He dragged in as much air as the crushing weight allowed and let out a raw, broken sound that echoed through the empty forest for miles. His eyes were wide, locked on Sam’s lifeless body in the snow.

Just kill me already.

The pressure on his chest increased. The wolf didn’t bite. Didn’t tear into him. It simply sat there, heavy as stone, its jaws hovering near his face, eyes fixed on his — watching.

Watching the life drain out of him.

Dean’s head grew light. His vision blurred. His lungs burned for air. His brain screamed for oxygen while his body lay limp and useless beneath the weight. He stopped trying to breathe. Stopped trying to struggle. Stopped trying to live.

Without looking away from the broken body in the snow, he spent the last of his strength trying to carve that image into his memory — the blood, the torn flesh, the shattered bones that had been his brother just a minute ago.

But even that image slipped from him. He tried to hold onto it by sheer will alone. Not with his body — only with his mind. He couldn’t. Everything blurred into a single wash of red. His eyelids grew too heavy to lift. And he let the darkness swallow him whole.

 


 

The first thing he became aware of was that his body no longer belonged to him. The connection was severed. Dean was left alone with the pain — and the pain had no intention of going anywhere.

Pressure consumed him. It was pulling him apart molecule by molecule, crushing him down, forcing him somewhere deep where the sun would never reach. His body begged for oxygen, for release from the iron chains that seemed wrapped around him, their metallic scent washing over him in waves.

The smell of iron and salt. The smell of blood.

There was nothing but the pressure and the smell. Only absence. The absence of air in his lungs. The absence of space to take even the smallest breath. The absence of strength in his heart to keep pumping blood.

The absence of Sam.

Dean’s eyes began to flutter open.

At first, he saw nothing and thought he’d gone blind. But then, as if through frosted glass, an odd shape began to sharpen — growing clearer, closer — and his nose caught another scent. Sharp. Heavy. The kind you only ran into in one place: a cemetery, when a grave had just been dug up. The smell of rot.

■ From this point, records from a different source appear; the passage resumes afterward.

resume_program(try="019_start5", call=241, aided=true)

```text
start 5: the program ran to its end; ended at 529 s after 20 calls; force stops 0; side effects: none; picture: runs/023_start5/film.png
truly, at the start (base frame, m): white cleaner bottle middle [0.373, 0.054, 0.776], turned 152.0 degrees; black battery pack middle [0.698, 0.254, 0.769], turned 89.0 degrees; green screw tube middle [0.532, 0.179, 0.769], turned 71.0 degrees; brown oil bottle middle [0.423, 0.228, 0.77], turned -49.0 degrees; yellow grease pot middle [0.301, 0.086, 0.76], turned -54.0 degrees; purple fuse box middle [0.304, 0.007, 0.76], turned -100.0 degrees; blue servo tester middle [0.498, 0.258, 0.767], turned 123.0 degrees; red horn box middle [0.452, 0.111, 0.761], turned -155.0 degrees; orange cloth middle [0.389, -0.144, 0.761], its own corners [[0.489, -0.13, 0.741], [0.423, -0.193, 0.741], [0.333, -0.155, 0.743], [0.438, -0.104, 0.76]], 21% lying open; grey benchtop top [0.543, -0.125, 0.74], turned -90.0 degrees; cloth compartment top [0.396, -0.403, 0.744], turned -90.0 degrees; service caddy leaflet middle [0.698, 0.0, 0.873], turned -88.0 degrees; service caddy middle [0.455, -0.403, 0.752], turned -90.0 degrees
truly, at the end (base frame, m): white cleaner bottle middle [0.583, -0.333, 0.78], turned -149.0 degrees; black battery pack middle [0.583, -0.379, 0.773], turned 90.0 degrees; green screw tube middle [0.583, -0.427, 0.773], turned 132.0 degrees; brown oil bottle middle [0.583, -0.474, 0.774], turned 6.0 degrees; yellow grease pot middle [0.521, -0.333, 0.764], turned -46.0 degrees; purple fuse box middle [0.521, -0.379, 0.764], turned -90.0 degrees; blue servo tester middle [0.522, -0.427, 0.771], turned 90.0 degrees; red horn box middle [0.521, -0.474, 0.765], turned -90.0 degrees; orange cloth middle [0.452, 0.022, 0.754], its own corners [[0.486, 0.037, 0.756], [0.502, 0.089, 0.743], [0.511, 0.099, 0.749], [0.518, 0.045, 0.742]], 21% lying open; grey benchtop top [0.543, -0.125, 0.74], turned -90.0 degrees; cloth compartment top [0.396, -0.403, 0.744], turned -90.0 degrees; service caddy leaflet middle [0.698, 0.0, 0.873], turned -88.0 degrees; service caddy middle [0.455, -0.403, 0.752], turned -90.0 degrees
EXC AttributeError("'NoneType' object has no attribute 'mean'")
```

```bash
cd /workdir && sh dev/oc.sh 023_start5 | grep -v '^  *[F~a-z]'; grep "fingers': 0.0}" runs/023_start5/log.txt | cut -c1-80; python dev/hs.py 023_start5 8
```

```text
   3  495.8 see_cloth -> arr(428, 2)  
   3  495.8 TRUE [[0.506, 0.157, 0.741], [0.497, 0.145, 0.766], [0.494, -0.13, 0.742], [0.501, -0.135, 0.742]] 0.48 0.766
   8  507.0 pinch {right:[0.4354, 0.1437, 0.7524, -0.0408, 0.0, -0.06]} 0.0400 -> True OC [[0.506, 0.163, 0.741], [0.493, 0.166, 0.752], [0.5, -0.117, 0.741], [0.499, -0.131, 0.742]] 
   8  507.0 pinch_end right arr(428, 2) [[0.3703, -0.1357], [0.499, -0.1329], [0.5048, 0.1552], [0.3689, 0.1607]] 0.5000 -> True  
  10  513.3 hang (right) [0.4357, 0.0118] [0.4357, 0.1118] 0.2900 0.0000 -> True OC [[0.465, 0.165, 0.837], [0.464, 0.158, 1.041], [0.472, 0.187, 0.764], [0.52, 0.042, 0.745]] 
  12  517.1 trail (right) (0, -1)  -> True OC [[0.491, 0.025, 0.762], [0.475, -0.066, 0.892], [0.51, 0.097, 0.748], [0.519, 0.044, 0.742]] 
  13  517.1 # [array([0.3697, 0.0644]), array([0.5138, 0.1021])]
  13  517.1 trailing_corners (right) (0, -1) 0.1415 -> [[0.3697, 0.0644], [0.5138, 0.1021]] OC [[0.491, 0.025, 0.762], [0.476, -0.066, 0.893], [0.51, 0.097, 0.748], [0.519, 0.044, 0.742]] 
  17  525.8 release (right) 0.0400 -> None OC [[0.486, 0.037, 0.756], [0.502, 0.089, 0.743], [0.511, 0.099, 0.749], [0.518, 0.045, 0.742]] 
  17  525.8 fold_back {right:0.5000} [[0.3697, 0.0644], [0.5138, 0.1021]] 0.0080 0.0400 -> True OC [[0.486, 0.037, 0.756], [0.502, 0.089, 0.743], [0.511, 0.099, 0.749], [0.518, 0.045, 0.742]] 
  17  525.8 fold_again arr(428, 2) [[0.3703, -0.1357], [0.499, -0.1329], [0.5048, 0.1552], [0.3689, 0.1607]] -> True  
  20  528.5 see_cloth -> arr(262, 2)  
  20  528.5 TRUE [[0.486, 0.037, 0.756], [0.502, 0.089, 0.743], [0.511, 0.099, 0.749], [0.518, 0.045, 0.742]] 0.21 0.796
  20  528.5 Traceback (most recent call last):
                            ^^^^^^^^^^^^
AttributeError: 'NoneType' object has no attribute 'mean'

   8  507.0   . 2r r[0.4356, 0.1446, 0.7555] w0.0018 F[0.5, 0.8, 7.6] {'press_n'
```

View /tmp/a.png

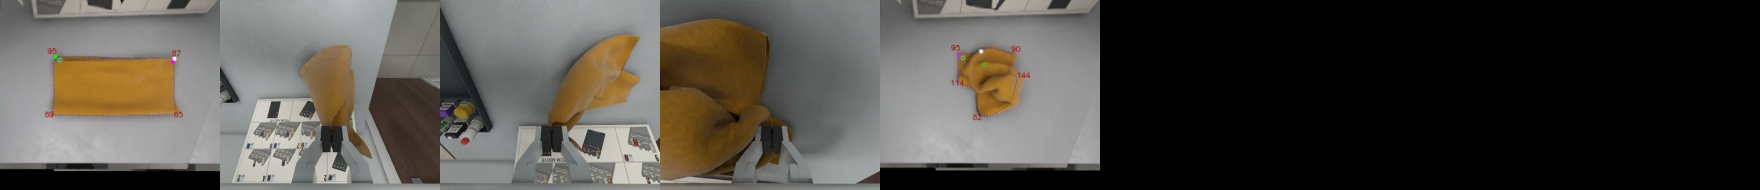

She was looking at him with dark eyes that held a predatory gleam. It wasn’t like the skinwalker’s haze. There was no competition in it. No calculation. Even the strongest monsters know they can become prey.

She never had.

In her gaze there was nothing but ancient patience — she had time.

He didn’t.

Her skin was bluish, drained of blood. It clung tightly to bone, though not everywhere — so in places the gray of her skeleton showed through. If Dean had been capable of feeling a greater horror than the one already swallowing him, he would have felt it then.

But all he carried inside him was the image of blood, torn flesh, shattered bones.

Sam.

Nothing else.

She was sitting on his chest. Waiting.

He watched her through half-lowered lashes. Dying.

And though it felt like his body had been crushed into the center of the Earth and chained to its core with iron links, in reality he lay on a bed in some random motel room in some random town in this big country. Nothing restrained him. Nothing prevented him from breathing. And yet he didn’t move. He didn’t breathe.

If he’d been able to hear, he would have caught the traffic outside the window and the whistle of the wind. He would have heard a couple arguing in the next room, the crash of breaking dishes. Dean would have heard the door fly open and confident footsteps crossing the room toward his bed.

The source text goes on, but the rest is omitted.